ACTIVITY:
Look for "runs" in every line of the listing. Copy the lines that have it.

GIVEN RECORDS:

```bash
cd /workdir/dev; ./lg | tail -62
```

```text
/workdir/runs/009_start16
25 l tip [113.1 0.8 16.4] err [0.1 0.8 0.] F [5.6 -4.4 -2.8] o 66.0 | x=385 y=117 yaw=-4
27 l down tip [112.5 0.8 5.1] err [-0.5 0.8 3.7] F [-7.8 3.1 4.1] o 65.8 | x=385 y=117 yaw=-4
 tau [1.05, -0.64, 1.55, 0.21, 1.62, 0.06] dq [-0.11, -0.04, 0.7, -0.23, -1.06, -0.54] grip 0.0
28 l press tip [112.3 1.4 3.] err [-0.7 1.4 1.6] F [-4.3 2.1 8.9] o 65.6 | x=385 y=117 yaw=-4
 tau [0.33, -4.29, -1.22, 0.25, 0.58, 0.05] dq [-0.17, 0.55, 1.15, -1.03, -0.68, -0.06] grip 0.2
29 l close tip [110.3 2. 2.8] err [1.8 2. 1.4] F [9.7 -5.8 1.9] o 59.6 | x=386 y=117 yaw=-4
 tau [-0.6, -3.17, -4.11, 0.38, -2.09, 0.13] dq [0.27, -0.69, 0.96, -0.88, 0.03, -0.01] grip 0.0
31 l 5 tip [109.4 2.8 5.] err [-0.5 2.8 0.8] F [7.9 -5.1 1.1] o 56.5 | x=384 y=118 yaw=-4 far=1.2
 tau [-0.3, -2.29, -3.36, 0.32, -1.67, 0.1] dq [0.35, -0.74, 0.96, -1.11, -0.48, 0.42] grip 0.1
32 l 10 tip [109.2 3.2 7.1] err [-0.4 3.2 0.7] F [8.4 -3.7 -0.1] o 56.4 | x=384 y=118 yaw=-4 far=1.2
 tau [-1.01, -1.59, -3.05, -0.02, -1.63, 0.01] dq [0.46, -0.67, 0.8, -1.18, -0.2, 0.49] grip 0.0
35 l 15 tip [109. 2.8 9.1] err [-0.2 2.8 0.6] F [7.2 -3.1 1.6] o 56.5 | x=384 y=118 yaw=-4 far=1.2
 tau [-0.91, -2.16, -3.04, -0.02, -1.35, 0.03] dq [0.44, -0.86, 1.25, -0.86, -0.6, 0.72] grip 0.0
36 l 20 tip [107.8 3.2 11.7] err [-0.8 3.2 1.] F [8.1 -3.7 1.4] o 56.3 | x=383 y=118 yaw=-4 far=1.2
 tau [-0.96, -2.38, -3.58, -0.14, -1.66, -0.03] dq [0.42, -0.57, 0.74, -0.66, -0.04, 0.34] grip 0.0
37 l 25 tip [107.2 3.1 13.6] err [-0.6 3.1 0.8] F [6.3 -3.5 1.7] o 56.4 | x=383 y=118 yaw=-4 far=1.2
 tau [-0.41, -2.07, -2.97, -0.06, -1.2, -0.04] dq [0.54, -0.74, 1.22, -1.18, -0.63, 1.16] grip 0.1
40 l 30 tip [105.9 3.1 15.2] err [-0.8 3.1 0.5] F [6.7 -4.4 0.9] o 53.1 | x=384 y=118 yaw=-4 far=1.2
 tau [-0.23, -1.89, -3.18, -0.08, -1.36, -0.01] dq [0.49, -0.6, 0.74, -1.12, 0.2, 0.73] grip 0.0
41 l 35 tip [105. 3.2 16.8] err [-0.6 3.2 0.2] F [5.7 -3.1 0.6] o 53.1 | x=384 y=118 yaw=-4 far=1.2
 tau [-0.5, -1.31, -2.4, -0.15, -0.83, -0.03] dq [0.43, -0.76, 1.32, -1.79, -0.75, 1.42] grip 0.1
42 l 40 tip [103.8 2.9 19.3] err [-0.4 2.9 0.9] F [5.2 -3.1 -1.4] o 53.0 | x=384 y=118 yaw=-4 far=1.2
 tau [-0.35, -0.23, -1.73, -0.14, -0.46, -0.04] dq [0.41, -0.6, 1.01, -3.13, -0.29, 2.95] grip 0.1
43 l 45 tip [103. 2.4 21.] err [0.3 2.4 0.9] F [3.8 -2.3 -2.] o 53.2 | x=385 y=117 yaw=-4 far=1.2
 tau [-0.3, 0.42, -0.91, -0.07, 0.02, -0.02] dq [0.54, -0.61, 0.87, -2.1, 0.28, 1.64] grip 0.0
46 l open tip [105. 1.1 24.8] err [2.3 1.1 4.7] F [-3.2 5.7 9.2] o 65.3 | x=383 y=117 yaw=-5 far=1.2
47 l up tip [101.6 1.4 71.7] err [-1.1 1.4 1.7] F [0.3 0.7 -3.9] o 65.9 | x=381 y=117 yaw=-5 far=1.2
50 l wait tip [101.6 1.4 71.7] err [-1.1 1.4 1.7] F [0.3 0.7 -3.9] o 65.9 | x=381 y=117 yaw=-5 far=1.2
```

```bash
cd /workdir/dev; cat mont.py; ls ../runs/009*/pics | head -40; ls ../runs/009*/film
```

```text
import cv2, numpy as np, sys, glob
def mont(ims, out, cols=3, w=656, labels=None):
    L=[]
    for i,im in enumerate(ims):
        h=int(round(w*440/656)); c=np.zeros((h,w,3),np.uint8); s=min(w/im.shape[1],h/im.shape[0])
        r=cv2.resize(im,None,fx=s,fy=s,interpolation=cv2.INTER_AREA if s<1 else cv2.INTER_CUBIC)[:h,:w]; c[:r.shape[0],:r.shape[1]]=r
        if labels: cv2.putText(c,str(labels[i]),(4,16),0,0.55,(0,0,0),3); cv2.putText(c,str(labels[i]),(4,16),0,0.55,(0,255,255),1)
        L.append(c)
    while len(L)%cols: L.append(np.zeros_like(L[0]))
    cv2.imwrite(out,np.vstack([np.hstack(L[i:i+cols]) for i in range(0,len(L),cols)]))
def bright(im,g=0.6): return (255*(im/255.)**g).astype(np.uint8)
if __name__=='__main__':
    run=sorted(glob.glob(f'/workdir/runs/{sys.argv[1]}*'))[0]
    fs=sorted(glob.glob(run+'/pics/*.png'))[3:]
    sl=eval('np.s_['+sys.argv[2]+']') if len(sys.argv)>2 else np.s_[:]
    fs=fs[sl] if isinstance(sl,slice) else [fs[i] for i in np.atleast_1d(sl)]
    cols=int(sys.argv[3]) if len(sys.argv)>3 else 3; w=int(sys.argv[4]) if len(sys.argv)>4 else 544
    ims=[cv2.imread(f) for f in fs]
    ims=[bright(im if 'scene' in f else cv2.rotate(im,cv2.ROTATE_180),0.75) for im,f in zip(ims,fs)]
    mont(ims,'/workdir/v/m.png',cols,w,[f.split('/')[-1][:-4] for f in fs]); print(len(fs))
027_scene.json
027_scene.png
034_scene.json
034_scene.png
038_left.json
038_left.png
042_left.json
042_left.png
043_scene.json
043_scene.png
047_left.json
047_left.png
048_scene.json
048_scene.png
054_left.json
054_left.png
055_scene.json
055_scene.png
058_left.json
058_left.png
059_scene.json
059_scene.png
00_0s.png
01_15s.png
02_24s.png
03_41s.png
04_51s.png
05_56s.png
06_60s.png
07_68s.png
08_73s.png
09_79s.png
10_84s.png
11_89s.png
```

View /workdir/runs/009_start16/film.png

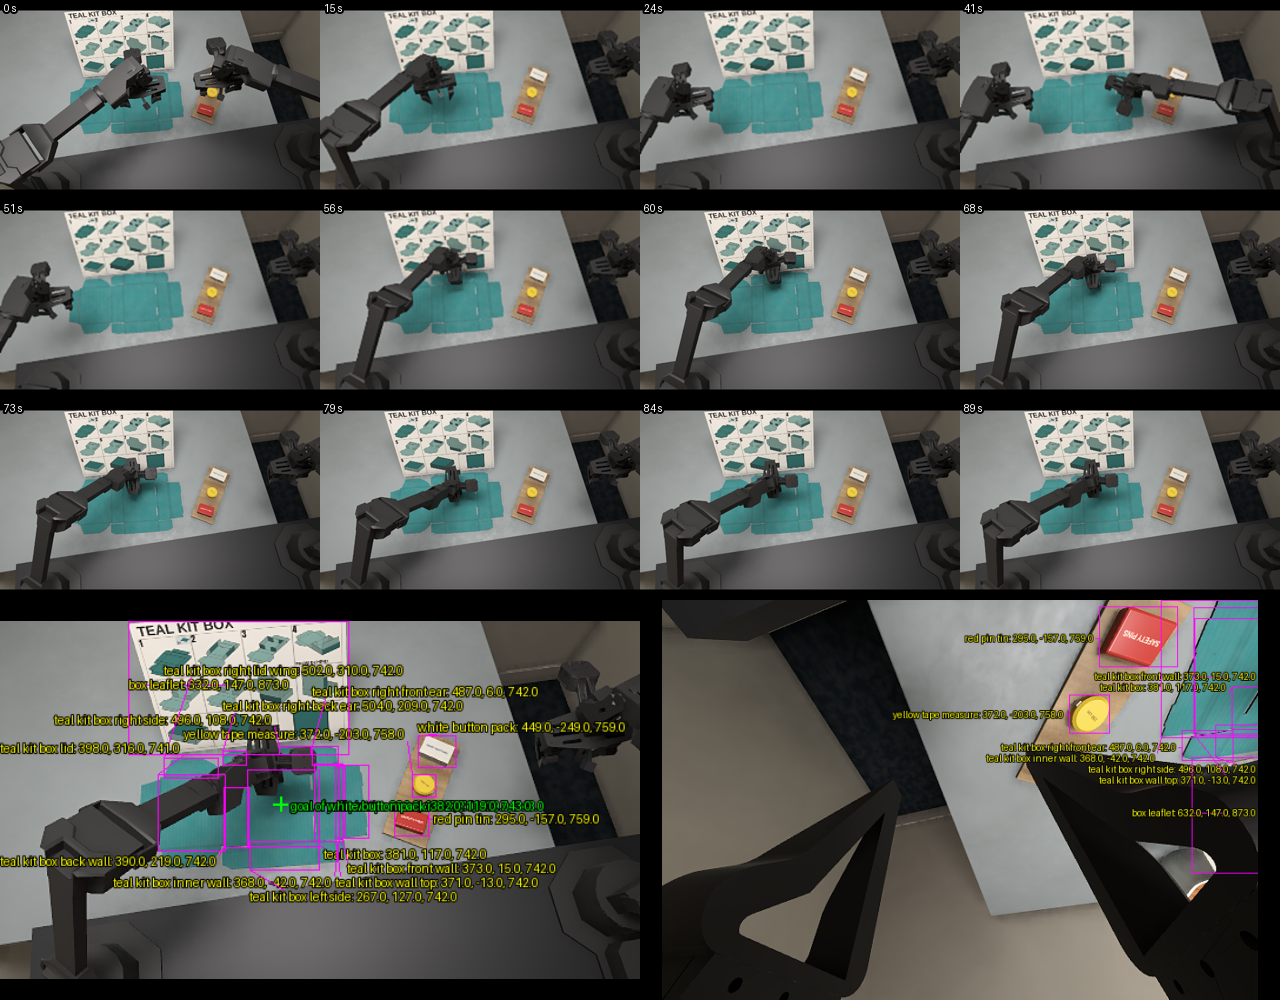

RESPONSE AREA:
/workdir/runs/009_start16
cd /workdir/dev; cat mont.py; ls ../runs/009*/pics | head -40; ls ../runs/009*/film
    run=sorted(glob.glob(f'/workdir/runs/{sys.argv[1]}*'))[0]
View /workdir/runs/009_start16/film.png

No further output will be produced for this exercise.